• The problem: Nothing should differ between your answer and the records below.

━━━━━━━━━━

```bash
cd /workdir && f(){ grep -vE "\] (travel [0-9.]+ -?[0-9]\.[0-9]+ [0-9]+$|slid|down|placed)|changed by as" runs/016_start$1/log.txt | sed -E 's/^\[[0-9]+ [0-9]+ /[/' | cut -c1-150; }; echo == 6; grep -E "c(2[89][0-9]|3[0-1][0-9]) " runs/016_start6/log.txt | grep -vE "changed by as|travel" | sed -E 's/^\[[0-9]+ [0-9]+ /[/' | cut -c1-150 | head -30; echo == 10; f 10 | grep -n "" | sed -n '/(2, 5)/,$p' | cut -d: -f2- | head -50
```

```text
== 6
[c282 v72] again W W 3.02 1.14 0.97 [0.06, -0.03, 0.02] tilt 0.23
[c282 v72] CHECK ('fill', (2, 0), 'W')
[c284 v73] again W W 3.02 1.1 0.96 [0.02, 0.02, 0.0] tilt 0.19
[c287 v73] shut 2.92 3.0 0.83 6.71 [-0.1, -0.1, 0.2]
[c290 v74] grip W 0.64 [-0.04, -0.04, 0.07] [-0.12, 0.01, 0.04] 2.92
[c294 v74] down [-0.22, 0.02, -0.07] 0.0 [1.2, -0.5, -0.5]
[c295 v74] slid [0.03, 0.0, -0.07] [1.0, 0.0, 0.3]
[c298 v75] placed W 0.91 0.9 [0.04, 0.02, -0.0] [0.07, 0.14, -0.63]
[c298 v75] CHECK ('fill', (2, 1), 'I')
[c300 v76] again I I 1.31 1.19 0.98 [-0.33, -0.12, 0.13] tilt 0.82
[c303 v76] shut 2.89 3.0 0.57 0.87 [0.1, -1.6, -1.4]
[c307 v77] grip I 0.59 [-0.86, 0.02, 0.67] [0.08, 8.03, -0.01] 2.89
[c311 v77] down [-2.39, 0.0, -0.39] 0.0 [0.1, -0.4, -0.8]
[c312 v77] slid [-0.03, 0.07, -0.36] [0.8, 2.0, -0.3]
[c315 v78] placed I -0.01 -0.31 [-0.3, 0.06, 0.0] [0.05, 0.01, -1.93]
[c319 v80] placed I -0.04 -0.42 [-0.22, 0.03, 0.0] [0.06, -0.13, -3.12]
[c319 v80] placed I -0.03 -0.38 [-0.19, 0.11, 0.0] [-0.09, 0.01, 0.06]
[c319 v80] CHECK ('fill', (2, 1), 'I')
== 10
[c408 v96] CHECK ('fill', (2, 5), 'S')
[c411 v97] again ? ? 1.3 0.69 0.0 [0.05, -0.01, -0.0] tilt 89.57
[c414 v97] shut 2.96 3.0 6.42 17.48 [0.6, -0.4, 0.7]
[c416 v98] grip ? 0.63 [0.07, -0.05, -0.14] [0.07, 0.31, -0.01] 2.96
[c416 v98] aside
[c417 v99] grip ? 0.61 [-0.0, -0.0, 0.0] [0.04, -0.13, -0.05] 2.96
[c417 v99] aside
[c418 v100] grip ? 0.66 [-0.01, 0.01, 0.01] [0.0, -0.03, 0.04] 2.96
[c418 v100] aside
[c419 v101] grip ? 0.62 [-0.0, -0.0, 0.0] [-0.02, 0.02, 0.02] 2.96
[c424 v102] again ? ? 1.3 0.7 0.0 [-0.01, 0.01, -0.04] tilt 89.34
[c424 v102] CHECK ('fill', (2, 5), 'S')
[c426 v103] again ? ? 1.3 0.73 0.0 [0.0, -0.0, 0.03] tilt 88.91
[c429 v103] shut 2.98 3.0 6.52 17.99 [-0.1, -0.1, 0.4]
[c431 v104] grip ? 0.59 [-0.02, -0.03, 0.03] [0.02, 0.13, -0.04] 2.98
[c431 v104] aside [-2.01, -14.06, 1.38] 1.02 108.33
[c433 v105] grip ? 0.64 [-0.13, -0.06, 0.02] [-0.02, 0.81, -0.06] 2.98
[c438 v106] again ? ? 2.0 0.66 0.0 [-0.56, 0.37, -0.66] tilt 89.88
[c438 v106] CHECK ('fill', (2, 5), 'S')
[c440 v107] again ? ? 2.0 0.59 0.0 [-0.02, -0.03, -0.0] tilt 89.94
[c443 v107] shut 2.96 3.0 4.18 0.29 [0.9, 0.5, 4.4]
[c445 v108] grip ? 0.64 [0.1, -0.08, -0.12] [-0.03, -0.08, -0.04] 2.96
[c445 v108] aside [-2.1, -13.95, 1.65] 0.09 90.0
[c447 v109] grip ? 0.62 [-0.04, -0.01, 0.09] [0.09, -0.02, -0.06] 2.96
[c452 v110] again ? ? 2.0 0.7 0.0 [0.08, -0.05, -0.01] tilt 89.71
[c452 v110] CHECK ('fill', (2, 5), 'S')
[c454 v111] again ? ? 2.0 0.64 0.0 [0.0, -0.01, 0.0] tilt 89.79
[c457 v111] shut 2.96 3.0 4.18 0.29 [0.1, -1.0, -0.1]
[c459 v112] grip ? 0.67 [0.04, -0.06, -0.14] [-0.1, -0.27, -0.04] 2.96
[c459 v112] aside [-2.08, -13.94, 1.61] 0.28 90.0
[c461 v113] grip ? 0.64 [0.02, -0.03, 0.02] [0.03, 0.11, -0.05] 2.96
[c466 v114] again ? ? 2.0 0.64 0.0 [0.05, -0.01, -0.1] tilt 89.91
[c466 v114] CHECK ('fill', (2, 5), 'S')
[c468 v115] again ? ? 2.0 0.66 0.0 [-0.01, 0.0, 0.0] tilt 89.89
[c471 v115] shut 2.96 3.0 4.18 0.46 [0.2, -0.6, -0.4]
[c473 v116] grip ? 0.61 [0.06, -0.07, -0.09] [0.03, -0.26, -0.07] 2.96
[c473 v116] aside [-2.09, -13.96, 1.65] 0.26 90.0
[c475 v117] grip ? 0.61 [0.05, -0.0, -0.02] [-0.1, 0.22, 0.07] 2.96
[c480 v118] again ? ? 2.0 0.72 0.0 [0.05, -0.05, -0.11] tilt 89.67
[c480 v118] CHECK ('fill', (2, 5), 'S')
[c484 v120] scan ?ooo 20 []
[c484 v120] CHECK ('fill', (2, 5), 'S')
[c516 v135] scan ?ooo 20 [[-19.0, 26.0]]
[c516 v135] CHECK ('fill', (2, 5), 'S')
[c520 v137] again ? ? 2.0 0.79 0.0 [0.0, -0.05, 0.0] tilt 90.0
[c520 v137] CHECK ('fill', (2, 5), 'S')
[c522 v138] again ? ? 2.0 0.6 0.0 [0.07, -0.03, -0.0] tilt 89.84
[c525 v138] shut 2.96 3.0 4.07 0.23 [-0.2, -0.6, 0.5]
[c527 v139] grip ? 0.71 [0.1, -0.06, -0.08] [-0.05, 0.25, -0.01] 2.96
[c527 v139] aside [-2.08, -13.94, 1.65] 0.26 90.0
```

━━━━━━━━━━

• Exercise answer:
```bash
cd /workdir && f(){ grep -vE "\] (travel [0-9.]+ -?[0-9]\.[0-9]+ [0-9]+$|slid|down|placed)|changed by as" runs/016_start$1/log.txt | sed -E 's/^\[[0-9]+ [0-9]+ /[/' | cut -c1-150; }; echo == 6; grep -E "c(2[89][0-9]|3[0-1][0-9]) " runs/016_start6/log.txt | grep -vE "changed by as|travel" | sed -E 's/^\[[0-9]+ [0-9]+ /[/' | cut -c1-150 | head -30; echo == 10; f 10 | grep -n "" | sed -n '/(2, 5)/,$p' | cut -d: -f2- | head -50
```

```text
== 6
[c282 v72] again W W 3.02 1.14 0.97 [0.06, -0.03, 0.02] tilt 0.23
[c282 v72] CHECK ('fill', (2, 0), 'W')
[c284 v73] again W W 3.02 1.1 0.96 [0.02, 0.02, 0.0] tilt 0.19
[c287 v73] shut 2.92 3.0 0.83 6.71 [-0.1, -0.1, 0.2]
[c290 v74] grip W 0.64 [-0.04, -0.04, 0.07] [-0.12, 0.01, 0.04] 2.92
[c294 v74] down [-0.22, 0.02, -0.07] 0.0 [1.2, -0.5, -0.5]
[c295 v74] slid [0.03, 0.0, -0.07] [1.0, 0.0, 0.3]
[c298 v75] placed W 0.91 0.9 [0.04, 0.02, -0.0] [0.07, 0.14, -0.63]
[c298 v75] CHECK ('fill', (2, 1), 'I')
[c300 v76] again I I 1.31 1.19 0.98 [-0.33, -0.12, 0.13] tilt 0.82
[c303 v76] shut 2.89 3.0 0.57 0.87 [0.1, -1.6, -1.4]
[c307 v77] grip I 0.59 [-0.86, 0.02, 0.67] [0.08, 8.03, -0.01] 2.89
[c311 v77] down [-2.39, 0.0, -0.39] 0.0 [0.1, -0.4, -0.8]
[c312 v77] slid [-0.03, 0.07, -0.36] [0.8, 2.0, -0.3]
[c315 v78] placed I -0.01 -0.31 [-0.3, 0.06, 0.0] [0.05, 0.01, -1.93]
[c319 v80] placed I -0.04 -0.42 [-0.22, 0.03, 0.0] [0.06, -0.13, -3.12]
[c319 v80] placed I -0.03 -0.38 [-0.19, 0.11, 0.0] [-0.09, 0.01, 0.06]
[c319 v80] CHECK ('fill', (2, 1), 'I')
== 10
[c408 v96] CHECK ('fill', (2, 5), 'S')
[c411 v97] again ? ? 1.3 0.69 0.0 [0.05, -0.01, -0.0] tilt 89.57
[c414 v97] shut 2.96 3.0 6.42 17.48 [0.6, -0.4, 0.7]
[c416 v98] grip ? 0.63 [0.07, -0.05, -0.14] [0.07, 0.31, -0.01] 2.96
[c416 v98] aside
[c417 v99] grip ? 0.61 [-0.0, -0.0, 0.0] [0.04, -0.13, -0.05] 2.96
[c417 v99] aside
[c418 v100] grip ? 0.66 [-0.01, 0.01, 0.01] [0.0, -0.03, 0.04] 2.96
[c418 v100] aside
[c419 v101] grip ? 0.62 [-0.0, -0.0, 0.0] [-0.02, 0.02, 0.02] 2.96
[c424 v102] again ? ? 1.3 0.7 0.0 [-0.01, 0.01, -0.04] tilt 89.34
[c424 v102] CHECK ('fill', (2, 5), 'S')
[c426 v103] again ? ? 1.3 0.73 0.0 [0.0, -0.0, 0.03] tilt 88.91
[c429 v103] shut 2.98 3.0 6.52 17.99 [-0.1, -0.1, 0.4]
[c431 v104] grip ? 0.59 [-0.02, -0.03, 0.03] [0.02, 0.13, -0.04] 2.98
[c431 v104] aside [-2.01, -14.06, 1.38] 1.02 108.33
[c433 v105] grip ? 0.64 [-0.13, -0.06, 0.02] [-0.02, 0.81, -0.06] 2.98
[c438 v106] again ? ? 2.0 0.66 0.0 [-0.56, 0.37, -0.66] tilt 89.88
[c438 v106] CHECK ('fill', (2, 5), 'S')
[c440 v107] again ? ? 2.0 0.59 0.0 [-0.02, -0.03, -0.0] tilt 89.94
[c443 v107] shut 2.96 3.0 4.18 0.29 [0.9, 0.5, 4.4]
[c445 v108] grip ? 0.64 [0.1, -0.08, -0.12] [-0.03, -0.08, -0.04] 2.96
[c445 v108] aside [-2.1, -13.95, 1.65] 0.09 90.0
[c447 v109] grip ? 0.62 [-0.04, -0.01, 0.09] [0.09, -0.02, -0.06] 2.96
[c452 v110] again ? ? 2.0 0.7 0.0 [0.08, -0.05, -0.01] tilt 89.71
[c452 v110] CHECK ('fill', (2, 5), 'S')
[c454 v111] again ? ? 2.0 0.64 0.0 [0.0, -0.01, 0.0] tilt 89.79
[c457 v111] shut 2.96 3.0 4.18 0.29 [0.1, -1.0, -0.1]
[c459 v112] grip ? 0.67 [0.04, -0.06, -0.14] [-0.1, -0.27, -0.04] 2.96
[c459 v112] aside [-2.08, -13.94, 1.61] 0.28 90.0
[c461 v113] grip ? 0.64 [0.02, -0.03, 0.02] [0.03, 0.11, -0.05] 2.96
[c466 v114] again ? ? 2.0 0.64 0.0 [0.05, -0.01, -0.1] tilt 89.91
[c466 v114] CHECK ('fill', (2, 5), 'S')
[c468 v115] again ? ? 2.0 0.66 0.0 [-0.01, 0.0, 0.0] tilt 89.89
[c471 v115] shut 2.96 3.0 4.18 0.46 [0.2, -0.6, -0.4]
[c473 v116] grip ? 0.61 [0.06, -0.07, -0.09] [0.03, -0.26, -0.07] 2.96
[c473 v116] aside [-2.09, -13.96, 1.65] 0.26 90.0
[c475 v117] grip ? 0.61 [0.05, -0.0, -0.02] [-0.1, 0.22, 0.07] 2.96
[c480 v118] again ? ? 2.0 0.72 0.0 [0.05, -0.05, -0.11] tilt 89.67
[c480 v118] CHECK ('fill', (2, 5), 'S')
[c484 v120] scan ?ooo 20 []
[c484 v120] CHECK ('fill', (2, 5), 'S')
[c516 v135] scan ?ooo 20 [[-19.0, 26.0]]
[c516 v135] CHECK ('fill', (2, 5), 'S')
[c520 v137] again ? ? 2.0 0.79 0.0 [0.0, -0.05, 0.0] tilt 90.0
[c520 v137] CHECK ('fill', (2, 5), 'S')
[c522 v138] again ? ? 2.0 0.6 0.0 [0.07, -0.03, -0.0] tilt 89.84
[c525 v138] shut 2.96 3.0 4.07 0.23 [-0.2, -0.6, 0.5]
[c527 v139] grip ? 0.71 [0.1, -0.06, -0.08] [-0.05, 0.25, -0.01] 2.96
[c527 v139] aside [-2.08, -13.94, 1.65] 0.26 90.0
```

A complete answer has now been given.